ETA after Madrid: the beginning of the end?

Diego Muro
16 March 2004

The Madrid bombings on 11 March 2004 are on their way to becoming a turning-point in European history. However, the response to America’s “9/11” and Europe’s “3/11” (or, as the event is known in Spain, “11-M”) differed greatly. While the attacks on New York and Washington provoked - after the initial trauma - a military response and the announcement by leaders in Washington of a “war on terror”, the Madrid massacre occasioned the largest civic demonstration in the history of Spanish democracy. As many as 11 million Spaniards peacefully demonstrated and then voted in massive numbers in their general election three days after the attack.

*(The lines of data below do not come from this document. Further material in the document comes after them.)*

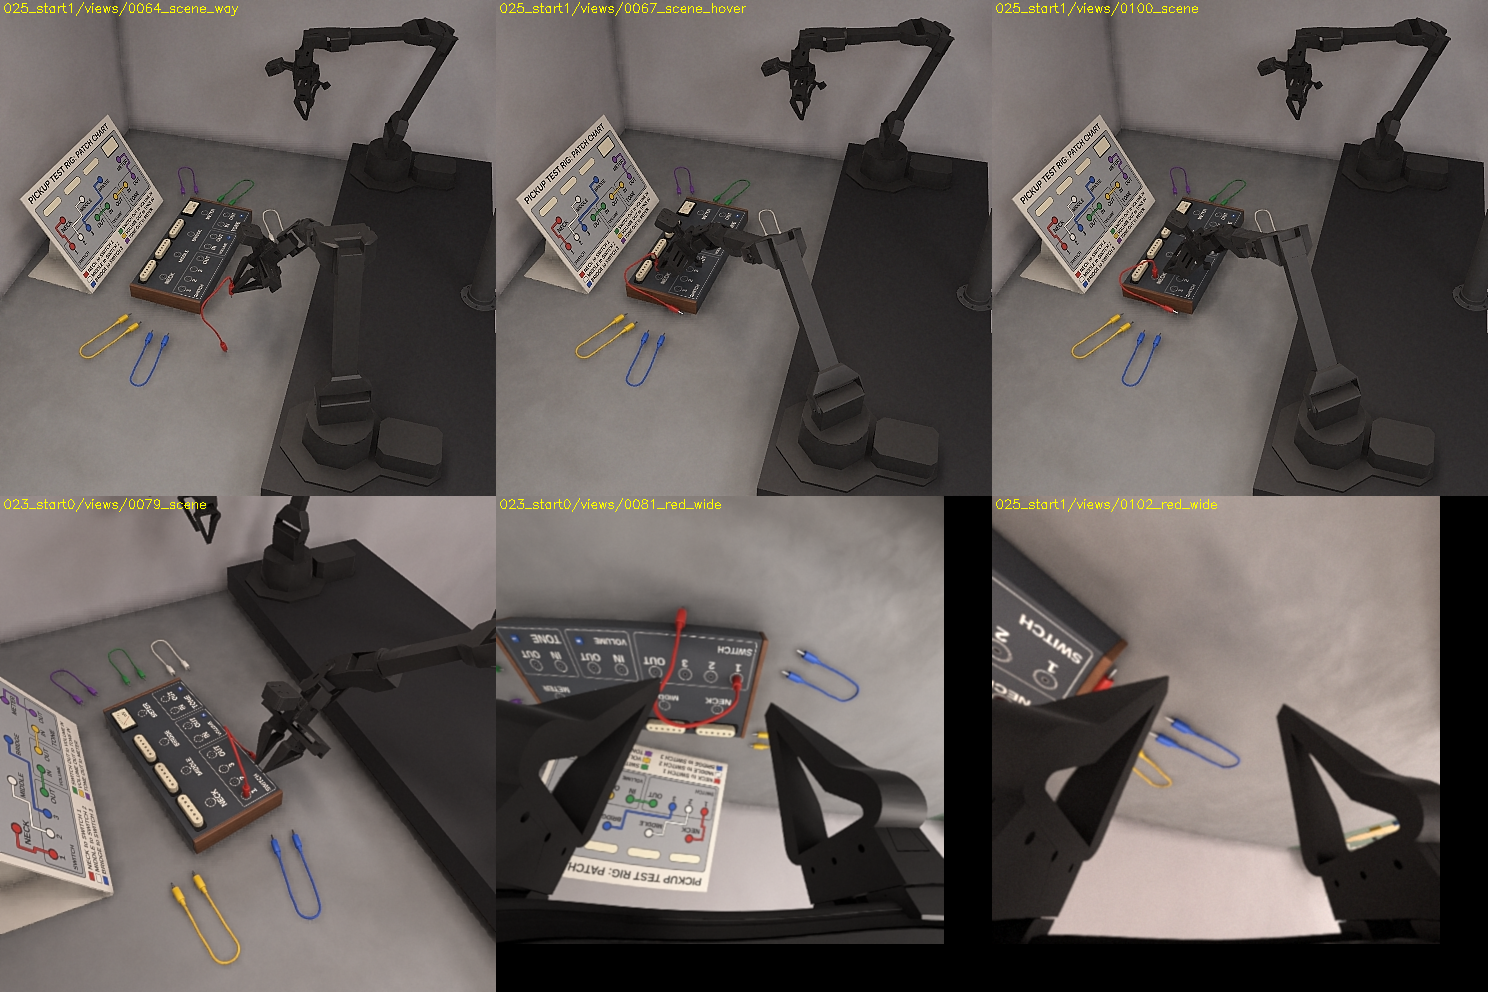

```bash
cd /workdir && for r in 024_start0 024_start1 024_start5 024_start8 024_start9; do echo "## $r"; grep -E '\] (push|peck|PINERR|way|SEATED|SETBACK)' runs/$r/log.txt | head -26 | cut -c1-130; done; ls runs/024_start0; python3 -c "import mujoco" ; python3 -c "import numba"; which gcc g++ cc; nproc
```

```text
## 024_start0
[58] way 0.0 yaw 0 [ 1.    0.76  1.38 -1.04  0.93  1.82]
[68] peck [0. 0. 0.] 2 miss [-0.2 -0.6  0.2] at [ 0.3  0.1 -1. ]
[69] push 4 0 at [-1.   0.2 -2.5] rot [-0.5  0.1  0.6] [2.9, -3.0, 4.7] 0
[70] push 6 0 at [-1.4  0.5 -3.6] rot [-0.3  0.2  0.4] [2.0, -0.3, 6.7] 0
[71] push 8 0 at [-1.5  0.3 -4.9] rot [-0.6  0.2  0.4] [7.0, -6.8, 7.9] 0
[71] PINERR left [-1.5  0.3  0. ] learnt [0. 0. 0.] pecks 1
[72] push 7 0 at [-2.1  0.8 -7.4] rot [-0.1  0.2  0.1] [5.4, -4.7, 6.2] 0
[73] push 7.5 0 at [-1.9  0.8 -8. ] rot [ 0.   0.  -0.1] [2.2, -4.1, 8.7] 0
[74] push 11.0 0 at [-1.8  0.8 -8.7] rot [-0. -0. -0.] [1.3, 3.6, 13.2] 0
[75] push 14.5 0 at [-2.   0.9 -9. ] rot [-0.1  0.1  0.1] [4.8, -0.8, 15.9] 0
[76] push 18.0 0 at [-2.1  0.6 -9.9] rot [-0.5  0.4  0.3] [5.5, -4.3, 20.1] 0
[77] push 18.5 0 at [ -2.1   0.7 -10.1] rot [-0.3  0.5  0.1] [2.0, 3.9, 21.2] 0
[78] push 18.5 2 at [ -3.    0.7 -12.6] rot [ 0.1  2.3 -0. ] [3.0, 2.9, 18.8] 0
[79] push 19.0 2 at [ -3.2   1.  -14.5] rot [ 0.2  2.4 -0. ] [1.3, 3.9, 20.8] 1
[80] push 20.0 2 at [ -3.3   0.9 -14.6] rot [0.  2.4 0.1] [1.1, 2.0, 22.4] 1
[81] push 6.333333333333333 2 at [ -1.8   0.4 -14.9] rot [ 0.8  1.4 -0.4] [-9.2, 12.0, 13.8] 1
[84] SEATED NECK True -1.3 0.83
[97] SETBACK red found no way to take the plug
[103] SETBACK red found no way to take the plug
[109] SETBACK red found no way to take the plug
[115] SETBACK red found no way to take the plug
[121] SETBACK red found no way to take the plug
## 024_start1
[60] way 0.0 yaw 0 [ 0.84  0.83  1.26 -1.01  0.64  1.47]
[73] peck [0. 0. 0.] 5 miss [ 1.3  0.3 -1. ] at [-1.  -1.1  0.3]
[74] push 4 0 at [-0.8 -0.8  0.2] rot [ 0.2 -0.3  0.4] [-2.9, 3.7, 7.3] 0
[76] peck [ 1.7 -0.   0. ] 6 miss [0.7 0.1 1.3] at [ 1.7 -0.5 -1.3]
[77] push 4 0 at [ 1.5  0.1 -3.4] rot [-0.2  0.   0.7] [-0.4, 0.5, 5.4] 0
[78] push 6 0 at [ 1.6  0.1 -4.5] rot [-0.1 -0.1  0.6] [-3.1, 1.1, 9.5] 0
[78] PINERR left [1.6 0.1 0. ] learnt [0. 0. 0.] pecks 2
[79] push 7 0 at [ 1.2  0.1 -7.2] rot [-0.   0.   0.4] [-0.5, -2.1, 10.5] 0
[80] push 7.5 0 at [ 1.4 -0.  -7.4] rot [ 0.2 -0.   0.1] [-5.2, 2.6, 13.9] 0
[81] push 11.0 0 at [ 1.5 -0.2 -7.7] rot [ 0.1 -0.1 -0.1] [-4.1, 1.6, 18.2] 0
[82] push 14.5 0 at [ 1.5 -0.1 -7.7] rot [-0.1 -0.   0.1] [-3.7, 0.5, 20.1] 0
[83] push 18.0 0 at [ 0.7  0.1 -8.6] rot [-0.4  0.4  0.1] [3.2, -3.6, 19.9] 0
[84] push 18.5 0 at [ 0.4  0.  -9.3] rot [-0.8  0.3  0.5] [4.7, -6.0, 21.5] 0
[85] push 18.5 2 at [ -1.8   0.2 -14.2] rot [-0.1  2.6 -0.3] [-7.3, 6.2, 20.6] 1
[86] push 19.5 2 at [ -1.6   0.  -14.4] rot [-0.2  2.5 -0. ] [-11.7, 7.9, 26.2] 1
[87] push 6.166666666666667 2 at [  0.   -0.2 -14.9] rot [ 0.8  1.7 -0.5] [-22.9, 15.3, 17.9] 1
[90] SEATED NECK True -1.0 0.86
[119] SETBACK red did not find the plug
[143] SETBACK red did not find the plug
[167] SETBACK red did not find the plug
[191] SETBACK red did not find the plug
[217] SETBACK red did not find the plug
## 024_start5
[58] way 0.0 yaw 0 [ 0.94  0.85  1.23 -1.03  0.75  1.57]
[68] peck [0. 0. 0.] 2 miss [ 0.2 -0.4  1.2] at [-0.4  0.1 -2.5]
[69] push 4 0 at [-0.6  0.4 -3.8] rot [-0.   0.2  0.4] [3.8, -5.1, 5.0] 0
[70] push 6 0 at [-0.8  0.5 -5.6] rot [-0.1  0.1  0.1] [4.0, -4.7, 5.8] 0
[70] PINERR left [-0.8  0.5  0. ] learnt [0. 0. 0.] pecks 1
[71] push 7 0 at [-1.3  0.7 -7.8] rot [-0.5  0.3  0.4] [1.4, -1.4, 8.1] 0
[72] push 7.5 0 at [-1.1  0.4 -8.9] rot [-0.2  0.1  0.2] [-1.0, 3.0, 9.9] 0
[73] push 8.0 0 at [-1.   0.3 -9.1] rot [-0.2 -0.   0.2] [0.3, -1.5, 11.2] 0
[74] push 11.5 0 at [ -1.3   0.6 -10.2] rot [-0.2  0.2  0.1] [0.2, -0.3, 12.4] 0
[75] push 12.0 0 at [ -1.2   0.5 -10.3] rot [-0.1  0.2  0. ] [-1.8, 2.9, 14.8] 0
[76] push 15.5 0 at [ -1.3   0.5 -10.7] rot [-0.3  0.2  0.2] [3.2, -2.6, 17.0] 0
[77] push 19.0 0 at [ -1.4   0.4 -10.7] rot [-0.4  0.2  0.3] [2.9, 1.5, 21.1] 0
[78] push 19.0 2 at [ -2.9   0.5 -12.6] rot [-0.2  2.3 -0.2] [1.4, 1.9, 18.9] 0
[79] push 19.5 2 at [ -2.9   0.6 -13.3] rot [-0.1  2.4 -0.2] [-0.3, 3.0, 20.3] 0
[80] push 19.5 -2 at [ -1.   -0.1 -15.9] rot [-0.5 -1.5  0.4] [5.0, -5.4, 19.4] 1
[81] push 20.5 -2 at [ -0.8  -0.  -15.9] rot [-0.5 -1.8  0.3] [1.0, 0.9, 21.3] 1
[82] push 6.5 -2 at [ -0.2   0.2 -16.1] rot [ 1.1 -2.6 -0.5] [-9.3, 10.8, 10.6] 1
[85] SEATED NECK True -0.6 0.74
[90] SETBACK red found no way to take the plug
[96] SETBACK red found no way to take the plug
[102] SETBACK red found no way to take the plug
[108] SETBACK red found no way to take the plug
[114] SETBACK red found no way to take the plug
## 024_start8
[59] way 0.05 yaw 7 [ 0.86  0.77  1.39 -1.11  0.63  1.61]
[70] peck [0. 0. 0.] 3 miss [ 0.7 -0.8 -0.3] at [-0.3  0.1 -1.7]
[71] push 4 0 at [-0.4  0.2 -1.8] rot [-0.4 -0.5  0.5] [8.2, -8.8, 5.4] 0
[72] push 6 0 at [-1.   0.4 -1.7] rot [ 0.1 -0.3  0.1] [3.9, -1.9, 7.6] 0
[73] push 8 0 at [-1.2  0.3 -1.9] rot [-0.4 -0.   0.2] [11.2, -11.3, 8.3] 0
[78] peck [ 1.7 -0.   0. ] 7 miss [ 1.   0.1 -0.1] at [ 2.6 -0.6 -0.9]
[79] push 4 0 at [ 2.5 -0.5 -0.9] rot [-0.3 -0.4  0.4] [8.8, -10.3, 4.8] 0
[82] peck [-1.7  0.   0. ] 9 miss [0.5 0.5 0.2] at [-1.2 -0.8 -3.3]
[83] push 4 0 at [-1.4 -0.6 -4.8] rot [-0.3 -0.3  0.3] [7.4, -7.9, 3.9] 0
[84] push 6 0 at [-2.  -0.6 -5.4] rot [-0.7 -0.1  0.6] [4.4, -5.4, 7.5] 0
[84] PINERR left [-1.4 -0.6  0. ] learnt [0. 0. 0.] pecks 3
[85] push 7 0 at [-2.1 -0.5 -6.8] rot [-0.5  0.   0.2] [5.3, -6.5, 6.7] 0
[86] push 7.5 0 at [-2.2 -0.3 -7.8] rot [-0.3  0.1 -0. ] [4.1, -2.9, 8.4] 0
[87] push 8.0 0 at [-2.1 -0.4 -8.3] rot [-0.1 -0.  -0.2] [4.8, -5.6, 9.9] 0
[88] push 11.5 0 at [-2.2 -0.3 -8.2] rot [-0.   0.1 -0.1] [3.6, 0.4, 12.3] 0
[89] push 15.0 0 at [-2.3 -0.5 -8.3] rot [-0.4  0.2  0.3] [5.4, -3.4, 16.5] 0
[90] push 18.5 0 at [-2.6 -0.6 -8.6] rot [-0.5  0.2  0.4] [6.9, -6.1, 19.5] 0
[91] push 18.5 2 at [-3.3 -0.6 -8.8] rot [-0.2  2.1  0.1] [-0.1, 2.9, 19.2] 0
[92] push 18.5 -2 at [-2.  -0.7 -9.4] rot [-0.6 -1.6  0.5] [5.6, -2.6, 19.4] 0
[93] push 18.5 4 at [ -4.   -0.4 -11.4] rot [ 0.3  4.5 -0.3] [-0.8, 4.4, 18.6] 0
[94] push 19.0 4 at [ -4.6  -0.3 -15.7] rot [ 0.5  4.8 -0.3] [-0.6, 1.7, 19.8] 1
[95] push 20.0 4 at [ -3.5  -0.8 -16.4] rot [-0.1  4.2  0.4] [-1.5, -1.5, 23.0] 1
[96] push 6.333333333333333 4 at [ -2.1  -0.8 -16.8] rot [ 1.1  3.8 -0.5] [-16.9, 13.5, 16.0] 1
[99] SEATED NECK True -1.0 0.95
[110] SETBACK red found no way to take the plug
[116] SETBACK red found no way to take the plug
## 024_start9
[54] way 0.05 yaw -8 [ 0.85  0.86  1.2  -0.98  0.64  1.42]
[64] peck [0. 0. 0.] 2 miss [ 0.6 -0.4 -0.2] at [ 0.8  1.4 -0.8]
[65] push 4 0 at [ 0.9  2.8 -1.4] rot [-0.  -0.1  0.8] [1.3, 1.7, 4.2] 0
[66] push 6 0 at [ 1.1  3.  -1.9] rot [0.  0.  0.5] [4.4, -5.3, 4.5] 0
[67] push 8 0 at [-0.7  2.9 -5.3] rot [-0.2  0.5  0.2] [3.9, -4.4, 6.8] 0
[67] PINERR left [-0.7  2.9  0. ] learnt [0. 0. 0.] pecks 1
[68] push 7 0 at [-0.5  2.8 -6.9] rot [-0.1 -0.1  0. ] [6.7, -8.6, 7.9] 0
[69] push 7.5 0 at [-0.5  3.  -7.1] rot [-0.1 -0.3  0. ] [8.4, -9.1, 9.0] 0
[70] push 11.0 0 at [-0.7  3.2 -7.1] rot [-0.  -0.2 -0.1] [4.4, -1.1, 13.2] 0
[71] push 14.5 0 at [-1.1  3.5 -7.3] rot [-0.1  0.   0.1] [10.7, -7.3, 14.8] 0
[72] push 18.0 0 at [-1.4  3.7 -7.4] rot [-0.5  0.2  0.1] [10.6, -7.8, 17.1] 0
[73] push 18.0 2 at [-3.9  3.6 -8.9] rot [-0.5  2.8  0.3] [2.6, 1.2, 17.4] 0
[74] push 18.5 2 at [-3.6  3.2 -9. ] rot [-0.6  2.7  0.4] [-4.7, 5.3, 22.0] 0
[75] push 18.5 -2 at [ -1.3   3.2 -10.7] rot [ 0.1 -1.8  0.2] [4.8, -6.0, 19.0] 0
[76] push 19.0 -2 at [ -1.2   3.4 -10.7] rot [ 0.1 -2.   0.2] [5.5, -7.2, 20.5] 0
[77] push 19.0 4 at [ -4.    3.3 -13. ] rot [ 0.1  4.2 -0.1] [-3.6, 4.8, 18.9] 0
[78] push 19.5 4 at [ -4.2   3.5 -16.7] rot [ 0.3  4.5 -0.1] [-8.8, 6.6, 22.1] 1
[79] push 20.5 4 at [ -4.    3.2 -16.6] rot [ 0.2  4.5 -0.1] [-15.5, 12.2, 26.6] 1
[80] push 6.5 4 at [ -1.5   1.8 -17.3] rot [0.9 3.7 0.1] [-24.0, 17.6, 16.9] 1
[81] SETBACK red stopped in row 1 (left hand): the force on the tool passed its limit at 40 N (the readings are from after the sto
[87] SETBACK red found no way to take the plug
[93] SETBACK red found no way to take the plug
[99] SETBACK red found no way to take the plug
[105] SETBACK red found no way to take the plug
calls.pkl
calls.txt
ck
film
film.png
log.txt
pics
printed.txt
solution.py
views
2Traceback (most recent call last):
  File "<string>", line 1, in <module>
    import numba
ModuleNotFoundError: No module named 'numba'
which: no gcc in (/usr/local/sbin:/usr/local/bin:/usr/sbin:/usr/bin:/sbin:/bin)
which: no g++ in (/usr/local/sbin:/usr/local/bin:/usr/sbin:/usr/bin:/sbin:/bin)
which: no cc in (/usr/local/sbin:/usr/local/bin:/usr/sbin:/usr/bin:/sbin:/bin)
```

Why the difference? One reason is that Spain, unlike the United States, has had first-hand recent experience of terrorism, in the form of a campaign by the separatist Basque group Euskadi Ta Askatasuna (“Basque Homeland and Freedom”, ETA) which since its first killing in 1968 - and at a cost of around 800 lives in total - has sought the full independence of the Basque provinces from the Spanish state. In this light it is not surprising that many Spaniards were ready to believe the government spokesmen who claimed with apparent conviction that ETA was responsible for the Madrid blasts.

The evidence collected by intelligence and security services, added to al-Qaida’s claim of responsibility for the attacks, seem to indicate that a section of the Islamist network was responsible instead. If confirmed, such an eventuality will change the political calculations of the incoming government as it apparently helped change the mind of the Spanish electorate in the 14 March general election. Yet the pre-election interception of planned Eta attacks, and continuing political uncertainty about the Basque country’s future, mean that the experience and future prospects of ETA will continue to be central in measuring what will happen in Spain after the carnage of Madrid.

ETA: ideology and strategy

ETA was formed in July 1959 by a group of young middle-class nationalists frustrated by the passivity of the historical party of Basque nationalism, the Partido Nacionalista Vasco (PNV), in the face of the Franco dictatorship which had ruled since its victory in the civil war of 1936-39.

ETA had initially been devised as a study group, but its members soon concluded that an authoritarian regime such as Francoism had to be fought “on its own terms”. The organisation then came to prominence during the Burgos trials (1970) when sixteen ETA members, among them two women and two priests, were arraigned before a military tribunal. This trial sparked off huge national and international protests, including pleas for clemency from European governments and the Vatican. Three years later, ETA carried out its first military “spectacular”: the assassination by car-bombing of Admiral Luis Carrero Blanco, Franco's hardline prime minister and expected political heir.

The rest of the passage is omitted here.